Whole industry has been pushing blockchain
to be completed in such a hurry. Technology
never worked that way. Moreover, blockchain
is born out of current problems of centralized system and related vulnerability. In that sense, blockchain set the world on fire in extremely weird way. Of course, innovation of technology does not rely on its maker. But it delivers lifelong value if it is shifting the global paradigm
or daily behaviors of almost everyone.
It is easy to come up with names like Steve
Jobs for smartphone, Alan Turing for computer science, Elon Musk for Tesla’s unique projects like electric car, SpaceX, and Hyperloop.
They put their products in customers’ hands.

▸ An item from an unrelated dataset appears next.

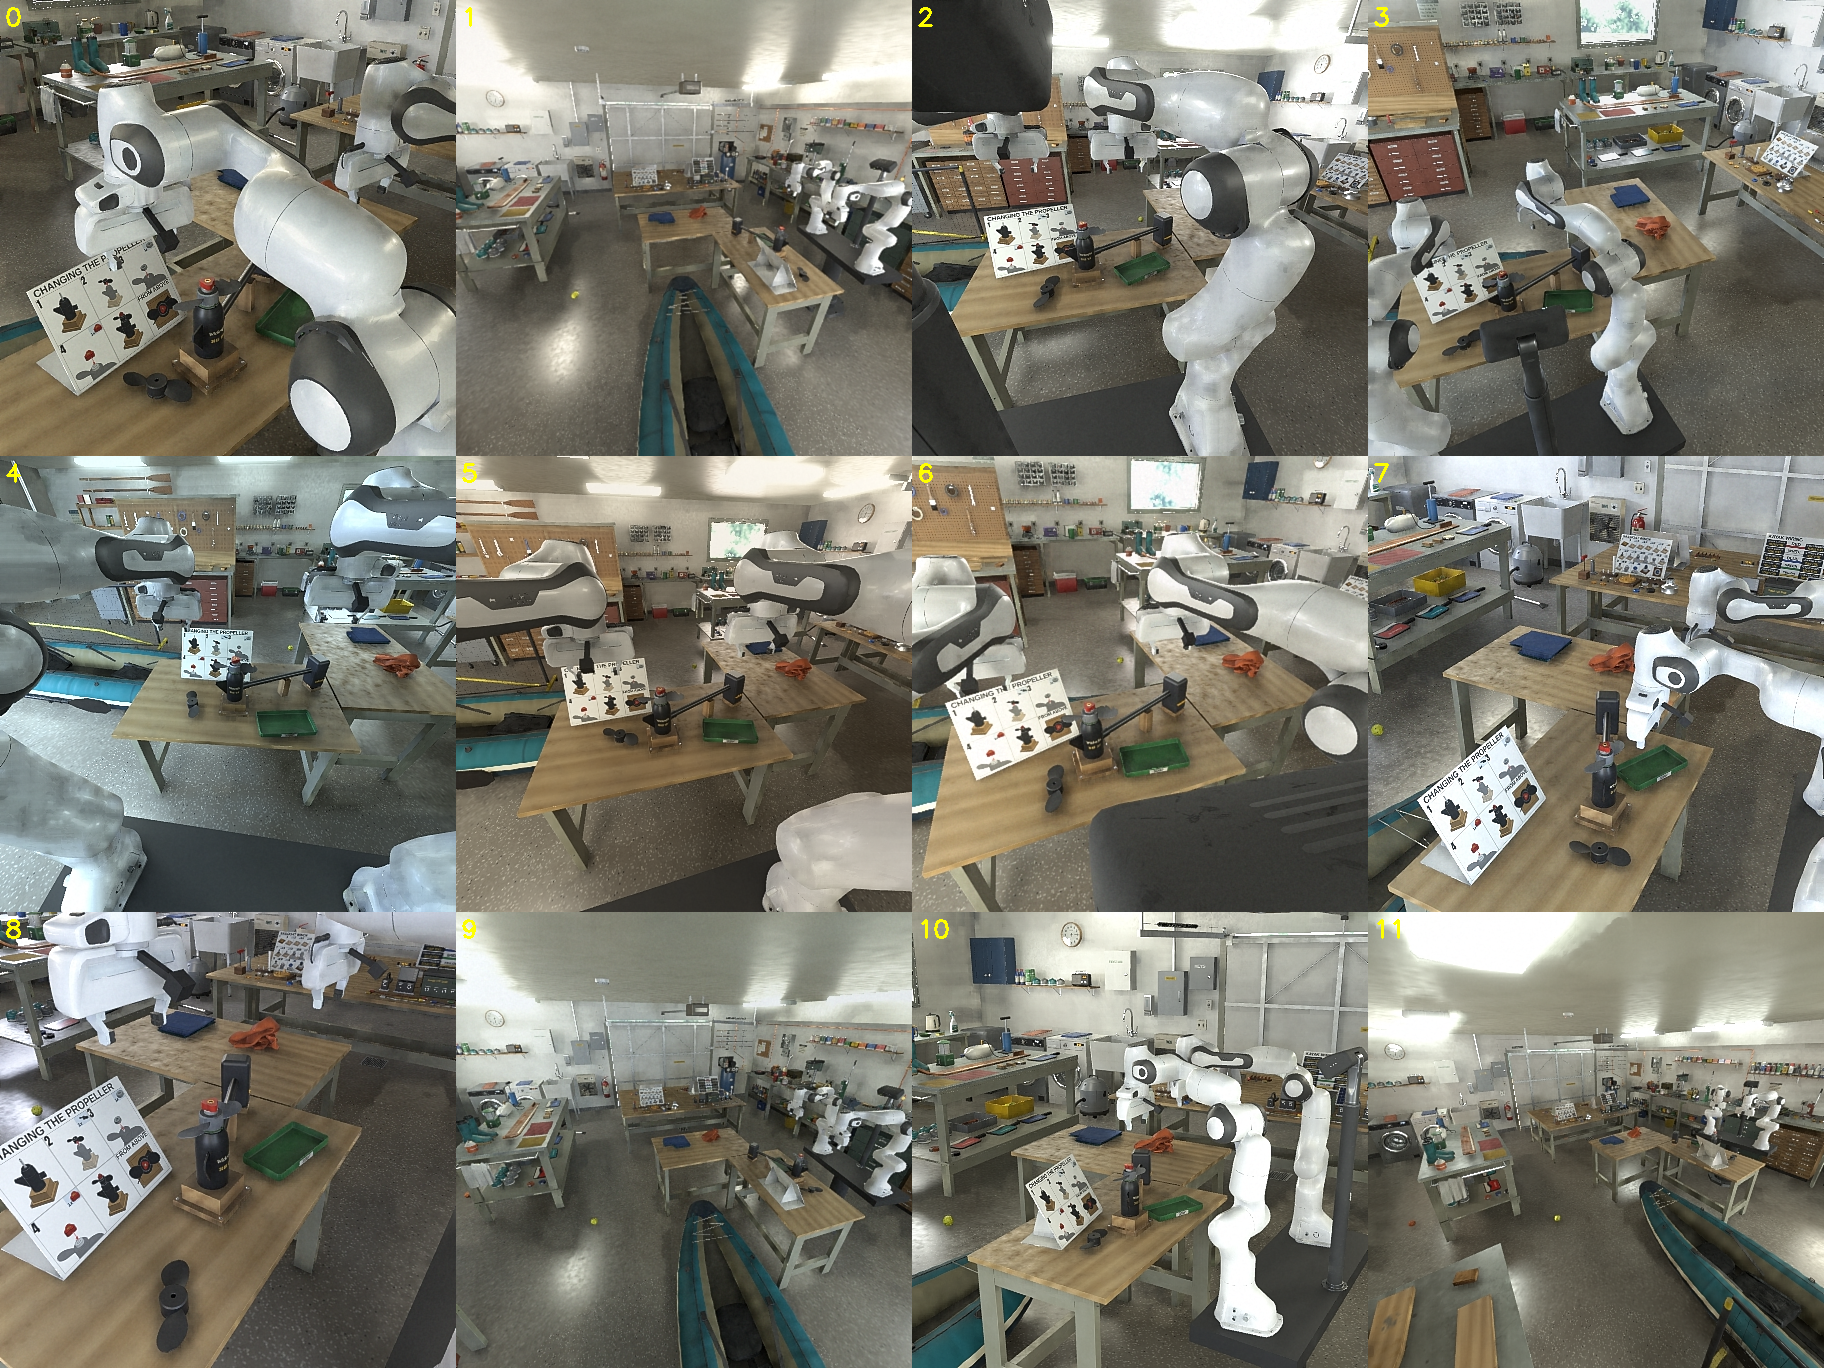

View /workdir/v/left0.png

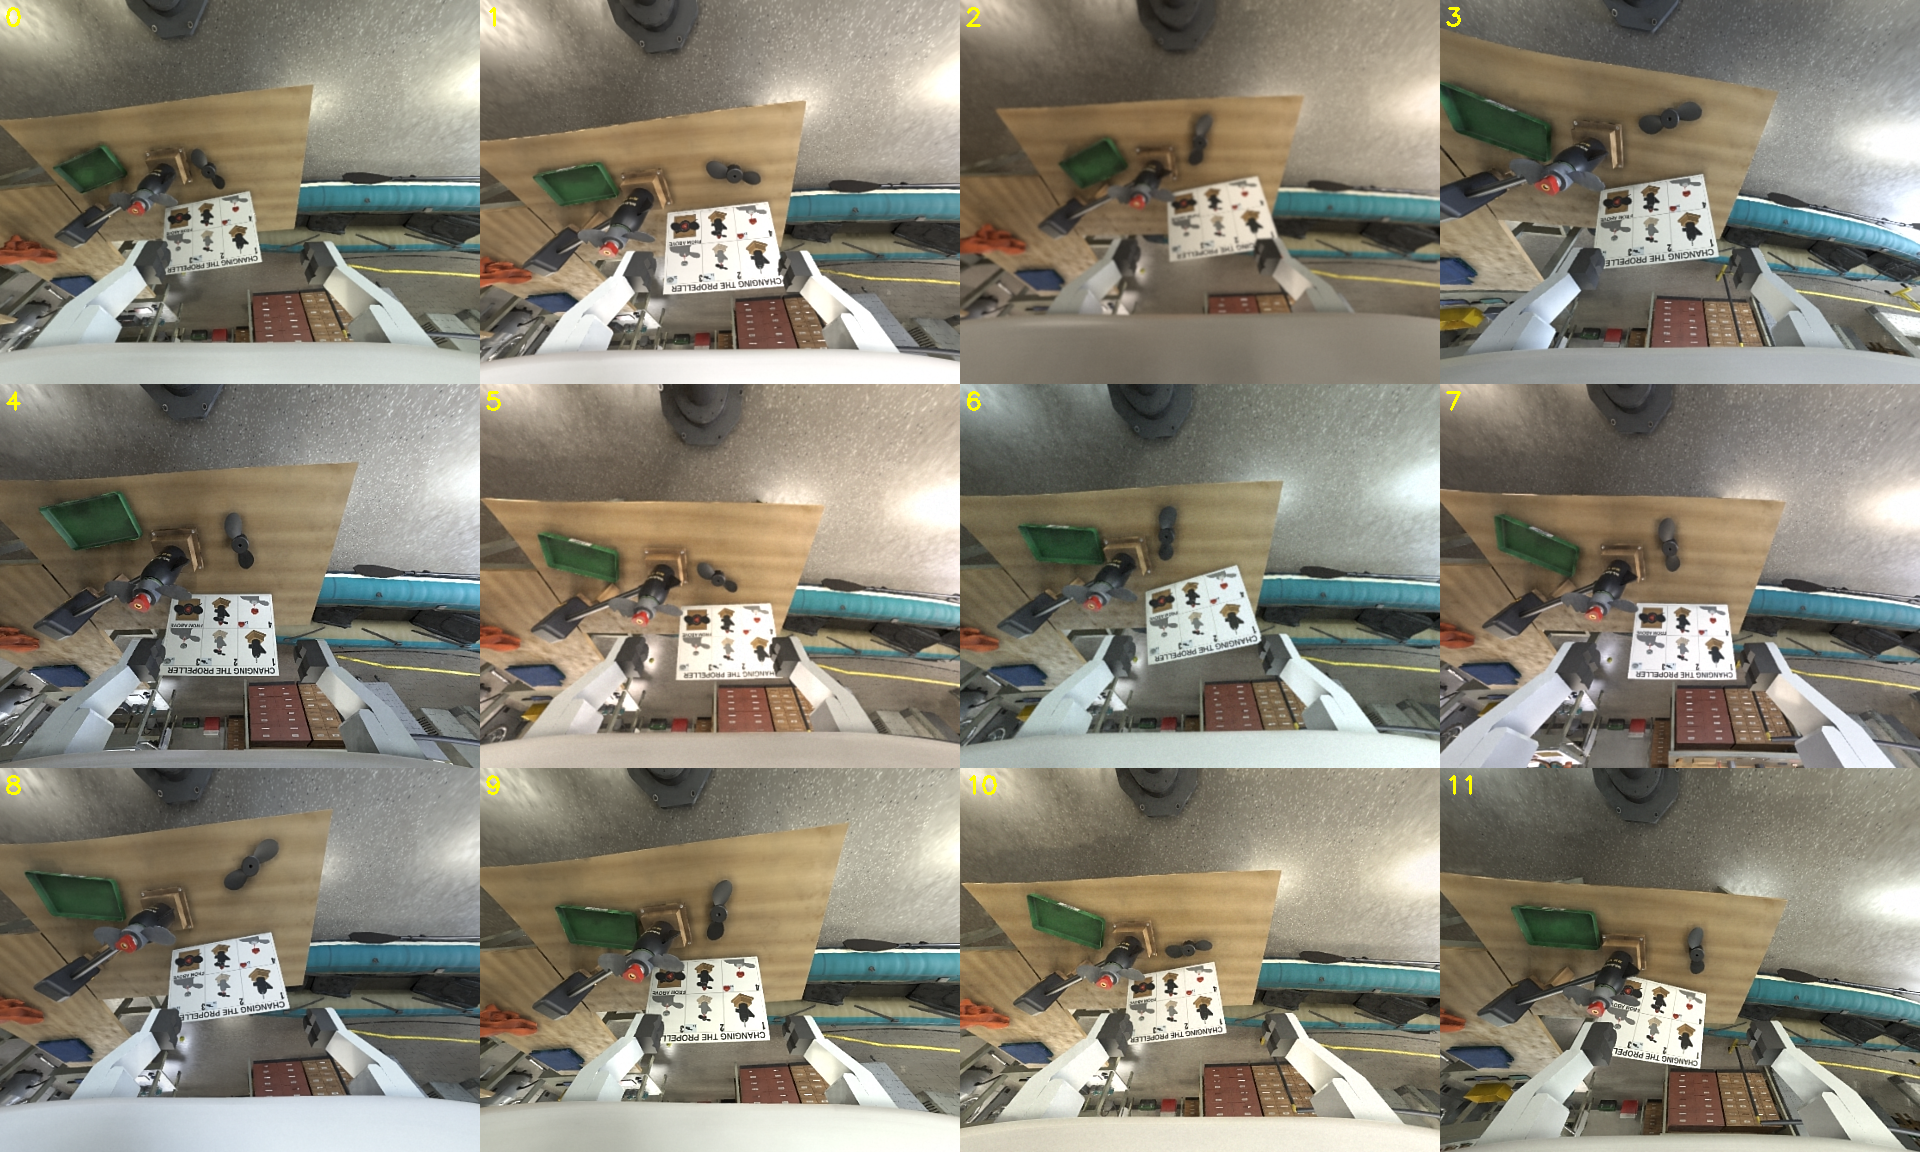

Customers can use it every day and they know who made it with which brand it leads to.
They all come together to become the value of brand and technology, to the far extent,
society and country. Blockchain has not
reached such feat yet. It may take more than
20 years. Hopefully it is a lot less than 20 years since now we have internet already.
According to Gartner’s recent report on
blockchain said that “By 2021, 90% of current enterprise blockchain platform implementations will require replacement within 18 months
to remain competitive, secure, and avoid
obsolescence. Gartner’s report mentioned
about ‘Fragmented Blockchain Platform
Market’ as its major cause since blockchain
platforms have been confusing potential suitors due to lack of clarity on implementation of
blockchain features for actual use cases.
The point is clear. Wait until you use it on daily basis.